Anne Kilmer and her lyre
Anne Kilmer and her lyre

Academy Village resident Anne Kilmer will speak on “Ancient Music” at a special Arizona Senior Academy presentation next Wednesday. (Jan. 30)  Scheduled for 3:30 p.m. in the Academy’s Great Room, the program will also include harpist Lorna Govier playing a replica of an ancient lyre.   The presentation is free and open to the public.

Among the many tragedies of the 2003 plundering of the Iraq Museum in Baghdad was the destruction of the Golden Lyre, a 4,500-year-old musical instrument originally excavated in the 1920s by British archaeologist Sir Leonard Woolley from the ancient royal graves of Ur in what is now southern Iraq.  While an irretrievable loss to history, this vandalism and desecration provided a challenge to Kilmer, a retired professor of Assyriology from the University of California at Berkeley.

Kilmer owns a replica of the Silver Lyre, also from Ur, the original of which is in the British Museum in London.  She was contacted in 2009 by a group in England whose members were constructing an exact and playable replica of the Golden Lyre. To play their replica lyre, they needed music, and so they turned to Kilmer, an international authority on ancient Sumerian and Mesopotamian music.

Through her British colleagues, Kilmer was introduced to Govier, a Tucson harpist. The two restrung her replica lyre and tuned it to the known Mesopotamian scales. Kilmer provided Govier with music for an ancient cult hymn and also made verse renderings of three more ancient texts with English translations for which Govier composed the music.

Wednesday’s presentation will include live performances of some of the songs Kilmer and Govier recorded on a new CD, “The Silver Lyre; New Music for a Mesopotamian Lyre.”  They have also prepared an explanatory booklet to accompany the new CD which was recorded in Tucson at Jim Brady Recording Studios.

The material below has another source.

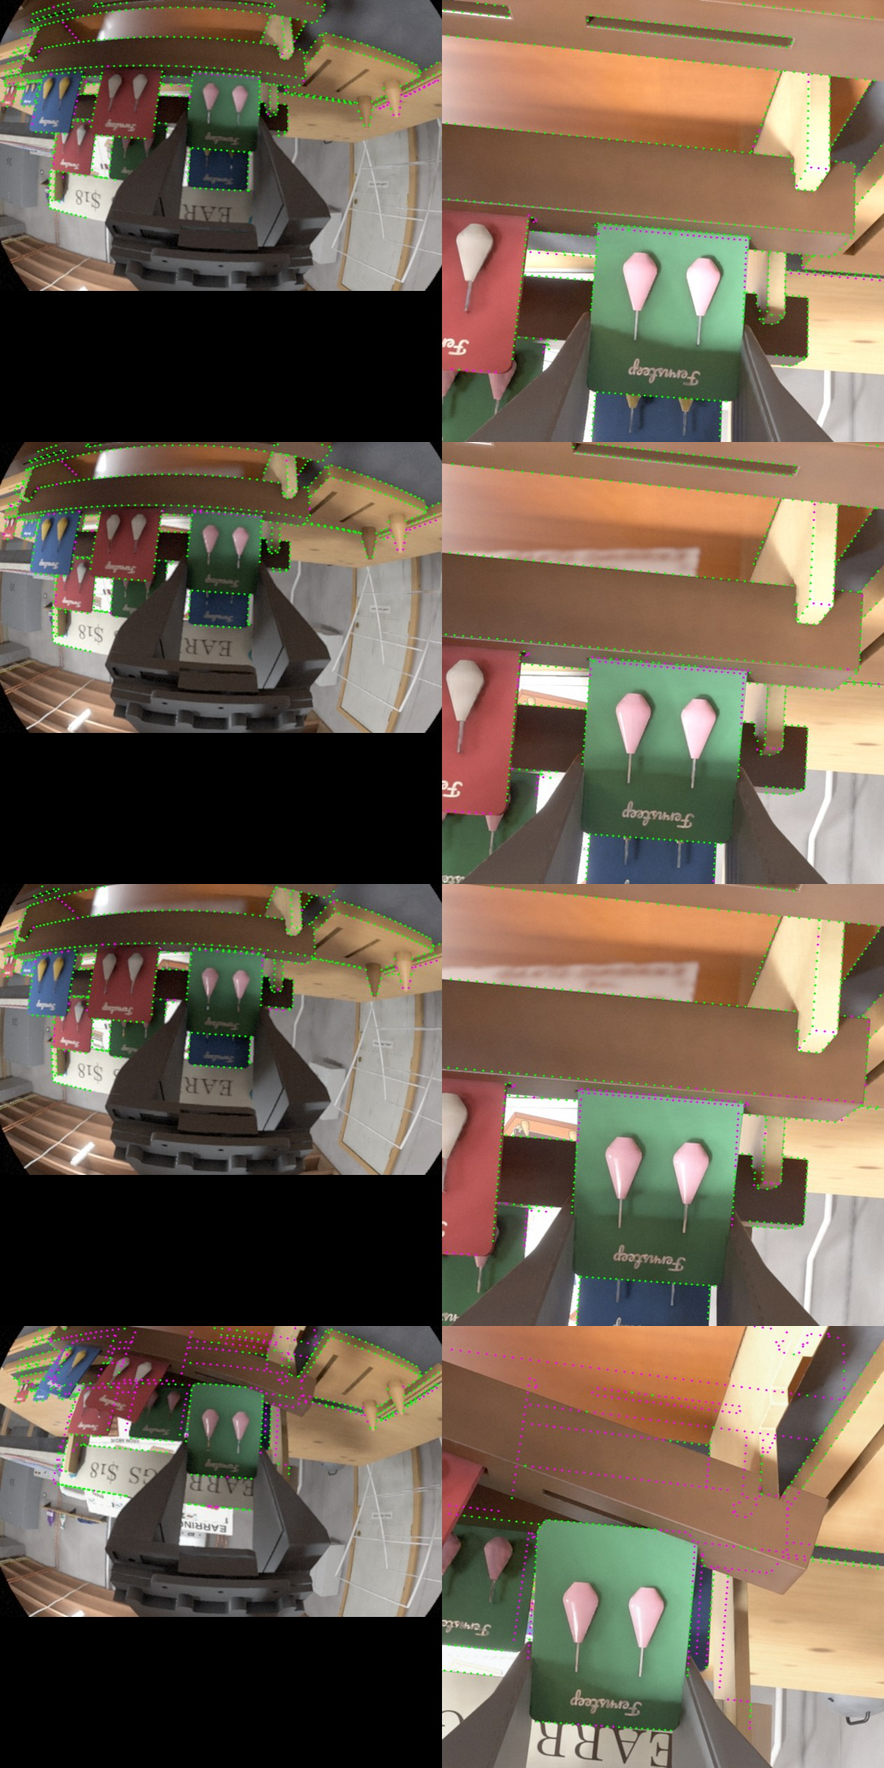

Kilmer is a world-renowned Assyriologist, expert on ancient Mesopotamia and cuneiform texts. She is credited with helping to decipher civilization’s first musical notation system – the one employed to play the lyre, harp and pipes of that period.

Her research showed that the peoples of the Near East had seven musical scales consisting of seven notes, one of which closely resembles the do-re-mi scale taught to children today.

Like many residents of Academy Village, Kilmer continues work in her fields of expertise and research during retirement.  She is a prolific writer of journal articles and papers, and travels frequently giving papers and lectures to groups and conferences world-wide.  Fostering continued professional contributions by Village residents was a goal in the original concept of the Village and the Academy by retired UA president Henry Koffler.  Space for a library, computer and copy equipment were included in the original design of the Arizona Senior Academy building just across the plaza from the Community Center of Academy Village.  Such support systems and materials prevent the loss of talent and expertise by persons in retirement, according to Koffler.

Kilmer moved to Academy Village in 2002.  She says she knew she wanted to retire to a new location with some academic surroundings, and when she met the early pioneers at the Village, she knew it would be a good group of people to live near.  She is not totally limited to academics.  She is also well known around the Village for her memorization of funny limericks, and also fleshes out any spare time from her academic pursuits constructing original limericks with which she regales her friends and neighbors.

Academy Village is an active-adult community located off Old Spanish Trail six miles southeast of Saguaro National Park East.